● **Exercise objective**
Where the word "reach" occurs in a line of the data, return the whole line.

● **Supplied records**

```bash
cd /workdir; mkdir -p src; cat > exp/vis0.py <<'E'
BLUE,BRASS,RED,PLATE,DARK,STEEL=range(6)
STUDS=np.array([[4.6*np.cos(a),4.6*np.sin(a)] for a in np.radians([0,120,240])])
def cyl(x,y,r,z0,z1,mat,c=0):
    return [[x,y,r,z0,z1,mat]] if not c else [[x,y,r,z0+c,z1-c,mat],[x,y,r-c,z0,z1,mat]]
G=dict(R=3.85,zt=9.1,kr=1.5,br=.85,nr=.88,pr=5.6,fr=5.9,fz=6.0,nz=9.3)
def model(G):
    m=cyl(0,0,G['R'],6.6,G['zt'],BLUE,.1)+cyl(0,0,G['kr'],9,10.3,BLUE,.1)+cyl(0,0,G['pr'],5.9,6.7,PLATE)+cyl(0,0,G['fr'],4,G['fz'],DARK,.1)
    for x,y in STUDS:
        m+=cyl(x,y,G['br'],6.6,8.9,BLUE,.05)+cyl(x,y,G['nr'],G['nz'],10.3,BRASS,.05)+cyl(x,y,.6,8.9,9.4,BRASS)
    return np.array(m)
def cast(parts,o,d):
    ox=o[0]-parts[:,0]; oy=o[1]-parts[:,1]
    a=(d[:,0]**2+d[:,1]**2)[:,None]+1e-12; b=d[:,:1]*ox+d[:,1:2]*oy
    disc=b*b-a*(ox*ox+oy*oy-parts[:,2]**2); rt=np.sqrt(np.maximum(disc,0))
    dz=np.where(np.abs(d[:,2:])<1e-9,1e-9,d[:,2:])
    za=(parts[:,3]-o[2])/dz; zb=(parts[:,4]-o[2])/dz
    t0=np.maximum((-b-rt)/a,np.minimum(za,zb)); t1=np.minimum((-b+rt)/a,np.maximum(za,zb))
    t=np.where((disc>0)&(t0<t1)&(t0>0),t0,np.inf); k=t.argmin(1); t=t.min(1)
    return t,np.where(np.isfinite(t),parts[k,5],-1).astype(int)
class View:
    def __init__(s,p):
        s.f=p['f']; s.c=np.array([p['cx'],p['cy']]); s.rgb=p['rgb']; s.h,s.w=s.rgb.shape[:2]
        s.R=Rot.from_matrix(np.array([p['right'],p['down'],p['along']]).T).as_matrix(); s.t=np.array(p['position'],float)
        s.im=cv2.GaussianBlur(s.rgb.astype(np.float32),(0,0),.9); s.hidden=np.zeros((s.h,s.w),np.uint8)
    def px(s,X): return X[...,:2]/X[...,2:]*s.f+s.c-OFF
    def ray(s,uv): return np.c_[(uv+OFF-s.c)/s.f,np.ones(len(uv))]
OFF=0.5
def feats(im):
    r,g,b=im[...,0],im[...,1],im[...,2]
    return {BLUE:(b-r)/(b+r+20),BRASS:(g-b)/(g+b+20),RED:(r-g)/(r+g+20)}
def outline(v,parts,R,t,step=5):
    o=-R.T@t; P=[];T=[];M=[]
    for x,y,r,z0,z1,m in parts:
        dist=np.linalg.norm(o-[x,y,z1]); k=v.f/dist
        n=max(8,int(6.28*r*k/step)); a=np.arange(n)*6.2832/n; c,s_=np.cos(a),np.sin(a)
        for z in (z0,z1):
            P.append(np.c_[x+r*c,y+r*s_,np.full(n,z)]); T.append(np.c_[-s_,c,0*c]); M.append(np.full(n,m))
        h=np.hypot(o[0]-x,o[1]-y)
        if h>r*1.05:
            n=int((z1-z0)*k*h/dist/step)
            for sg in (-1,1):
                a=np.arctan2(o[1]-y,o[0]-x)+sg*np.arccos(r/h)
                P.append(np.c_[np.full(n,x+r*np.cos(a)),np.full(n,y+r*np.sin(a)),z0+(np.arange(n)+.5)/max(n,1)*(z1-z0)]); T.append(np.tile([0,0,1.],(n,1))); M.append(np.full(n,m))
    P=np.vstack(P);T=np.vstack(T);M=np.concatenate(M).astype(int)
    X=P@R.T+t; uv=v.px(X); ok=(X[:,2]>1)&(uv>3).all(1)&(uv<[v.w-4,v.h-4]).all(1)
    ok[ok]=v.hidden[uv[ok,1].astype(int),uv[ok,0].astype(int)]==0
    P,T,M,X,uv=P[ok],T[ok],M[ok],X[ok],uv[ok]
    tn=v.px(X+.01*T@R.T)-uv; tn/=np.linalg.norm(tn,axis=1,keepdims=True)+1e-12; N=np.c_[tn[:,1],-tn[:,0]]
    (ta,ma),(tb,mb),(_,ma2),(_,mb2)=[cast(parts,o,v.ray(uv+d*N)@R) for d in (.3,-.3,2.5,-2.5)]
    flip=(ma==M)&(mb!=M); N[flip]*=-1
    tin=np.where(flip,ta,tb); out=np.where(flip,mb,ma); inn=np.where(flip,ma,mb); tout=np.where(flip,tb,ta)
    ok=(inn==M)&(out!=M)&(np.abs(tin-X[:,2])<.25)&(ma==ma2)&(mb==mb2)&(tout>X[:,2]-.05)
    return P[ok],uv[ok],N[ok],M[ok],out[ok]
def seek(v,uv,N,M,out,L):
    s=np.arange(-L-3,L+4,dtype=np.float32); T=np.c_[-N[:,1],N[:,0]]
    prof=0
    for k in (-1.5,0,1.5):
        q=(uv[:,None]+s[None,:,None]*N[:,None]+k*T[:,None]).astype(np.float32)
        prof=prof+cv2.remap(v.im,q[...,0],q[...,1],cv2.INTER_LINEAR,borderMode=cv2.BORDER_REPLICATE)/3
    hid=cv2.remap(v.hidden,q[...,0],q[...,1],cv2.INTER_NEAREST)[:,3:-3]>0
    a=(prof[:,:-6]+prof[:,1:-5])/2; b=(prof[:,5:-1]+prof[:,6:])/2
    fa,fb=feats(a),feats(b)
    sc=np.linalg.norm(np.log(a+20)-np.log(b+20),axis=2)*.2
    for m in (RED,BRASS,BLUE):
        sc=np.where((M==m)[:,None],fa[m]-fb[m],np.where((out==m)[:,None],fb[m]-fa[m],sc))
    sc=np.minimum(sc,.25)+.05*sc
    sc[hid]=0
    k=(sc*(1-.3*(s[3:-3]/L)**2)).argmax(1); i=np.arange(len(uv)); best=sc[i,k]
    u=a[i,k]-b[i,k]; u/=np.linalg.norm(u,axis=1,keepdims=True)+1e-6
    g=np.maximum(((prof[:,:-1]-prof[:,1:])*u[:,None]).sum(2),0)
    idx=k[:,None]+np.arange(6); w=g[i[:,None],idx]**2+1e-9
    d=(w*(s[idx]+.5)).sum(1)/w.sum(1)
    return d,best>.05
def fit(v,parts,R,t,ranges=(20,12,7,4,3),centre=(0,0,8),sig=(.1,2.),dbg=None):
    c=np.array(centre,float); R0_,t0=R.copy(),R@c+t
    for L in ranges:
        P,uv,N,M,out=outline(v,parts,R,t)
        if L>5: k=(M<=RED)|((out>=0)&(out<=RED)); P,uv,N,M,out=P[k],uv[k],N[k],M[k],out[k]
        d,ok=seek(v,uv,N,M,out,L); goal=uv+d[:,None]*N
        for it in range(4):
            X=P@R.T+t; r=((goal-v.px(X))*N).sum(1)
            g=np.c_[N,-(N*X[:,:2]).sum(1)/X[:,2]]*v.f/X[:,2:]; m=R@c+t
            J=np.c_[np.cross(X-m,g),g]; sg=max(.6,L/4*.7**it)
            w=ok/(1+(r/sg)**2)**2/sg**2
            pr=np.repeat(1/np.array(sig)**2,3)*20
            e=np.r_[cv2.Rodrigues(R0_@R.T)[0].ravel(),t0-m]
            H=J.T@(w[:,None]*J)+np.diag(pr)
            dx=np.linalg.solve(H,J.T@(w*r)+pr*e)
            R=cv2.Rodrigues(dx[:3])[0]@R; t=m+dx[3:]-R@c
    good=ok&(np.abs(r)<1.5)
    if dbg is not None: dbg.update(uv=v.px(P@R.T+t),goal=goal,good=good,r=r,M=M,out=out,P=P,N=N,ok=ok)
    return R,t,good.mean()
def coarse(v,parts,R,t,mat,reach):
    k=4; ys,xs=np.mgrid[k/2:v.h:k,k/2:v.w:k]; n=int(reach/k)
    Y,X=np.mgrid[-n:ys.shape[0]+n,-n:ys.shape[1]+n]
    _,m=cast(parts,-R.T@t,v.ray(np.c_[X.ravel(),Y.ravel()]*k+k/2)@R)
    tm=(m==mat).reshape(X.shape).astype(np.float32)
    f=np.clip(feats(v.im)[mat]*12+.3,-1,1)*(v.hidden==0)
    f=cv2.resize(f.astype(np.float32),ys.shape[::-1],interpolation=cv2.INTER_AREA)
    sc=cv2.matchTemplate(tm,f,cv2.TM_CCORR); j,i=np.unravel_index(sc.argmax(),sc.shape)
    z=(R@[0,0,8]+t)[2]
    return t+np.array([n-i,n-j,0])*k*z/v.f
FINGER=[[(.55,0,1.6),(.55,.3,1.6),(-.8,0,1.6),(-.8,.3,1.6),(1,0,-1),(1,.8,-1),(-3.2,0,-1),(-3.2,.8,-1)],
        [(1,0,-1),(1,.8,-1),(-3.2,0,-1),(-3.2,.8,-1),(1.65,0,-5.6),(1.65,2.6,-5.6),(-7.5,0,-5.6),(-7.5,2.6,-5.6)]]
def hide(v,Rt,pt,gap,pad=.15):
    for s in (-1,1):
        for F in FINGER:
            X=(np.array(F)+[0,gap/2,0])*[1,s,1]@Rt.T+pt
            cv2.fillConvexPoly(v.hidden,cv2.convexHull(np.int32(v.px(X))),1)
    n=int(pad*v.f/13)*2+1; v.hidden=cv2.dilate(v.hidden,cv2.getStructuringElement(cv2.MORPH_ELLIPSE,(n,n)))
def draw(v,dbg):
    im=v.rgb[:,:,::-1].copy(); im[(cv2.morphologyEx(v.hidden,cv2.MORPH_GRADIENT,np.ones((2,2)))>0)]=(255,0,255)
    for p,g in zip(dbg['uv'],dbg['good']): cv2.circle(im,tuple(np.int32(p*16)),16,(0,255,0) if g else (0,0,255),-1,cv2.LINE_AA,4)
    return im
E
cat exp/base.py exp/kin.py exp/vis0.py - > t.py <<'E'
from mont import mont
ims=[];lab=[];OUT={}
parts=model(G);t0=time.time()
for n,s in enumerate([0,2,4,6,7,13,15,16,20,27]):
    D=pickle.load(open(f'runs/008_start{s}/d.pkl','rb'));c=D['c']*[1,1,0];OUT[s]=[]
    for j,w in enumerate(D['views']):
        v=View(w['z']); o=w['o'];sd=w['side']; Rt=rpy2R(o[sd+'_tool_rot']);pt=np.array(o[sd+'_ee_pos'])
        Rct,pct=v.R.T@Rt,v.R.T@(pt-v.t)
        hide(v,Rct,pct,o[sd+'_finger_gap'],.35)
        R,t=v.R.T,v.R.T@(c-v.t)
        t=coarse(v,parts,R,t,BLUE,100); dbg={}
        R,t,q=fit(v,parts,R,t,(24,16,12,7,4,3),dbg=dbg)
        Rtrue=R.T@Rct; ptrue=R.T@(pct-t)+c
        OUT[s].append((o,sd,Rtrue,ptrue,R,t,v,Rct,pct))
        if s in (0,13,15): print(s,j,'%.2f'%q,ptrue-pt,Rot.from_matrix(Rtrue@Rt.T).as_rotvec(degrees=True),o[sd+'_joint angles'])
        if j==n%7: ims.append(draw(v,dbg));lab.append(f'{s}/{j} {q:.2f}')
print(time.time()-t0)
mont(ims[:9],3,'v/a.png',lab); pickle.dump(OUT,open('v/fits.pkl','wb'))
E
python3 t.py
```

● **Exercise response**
def coarse(v,parts,R,t,mat,reach):
    k=4; ys,xs=np.mgrid[k/2:v.h:k,k/2:v.w:k]; n=int(reach/k)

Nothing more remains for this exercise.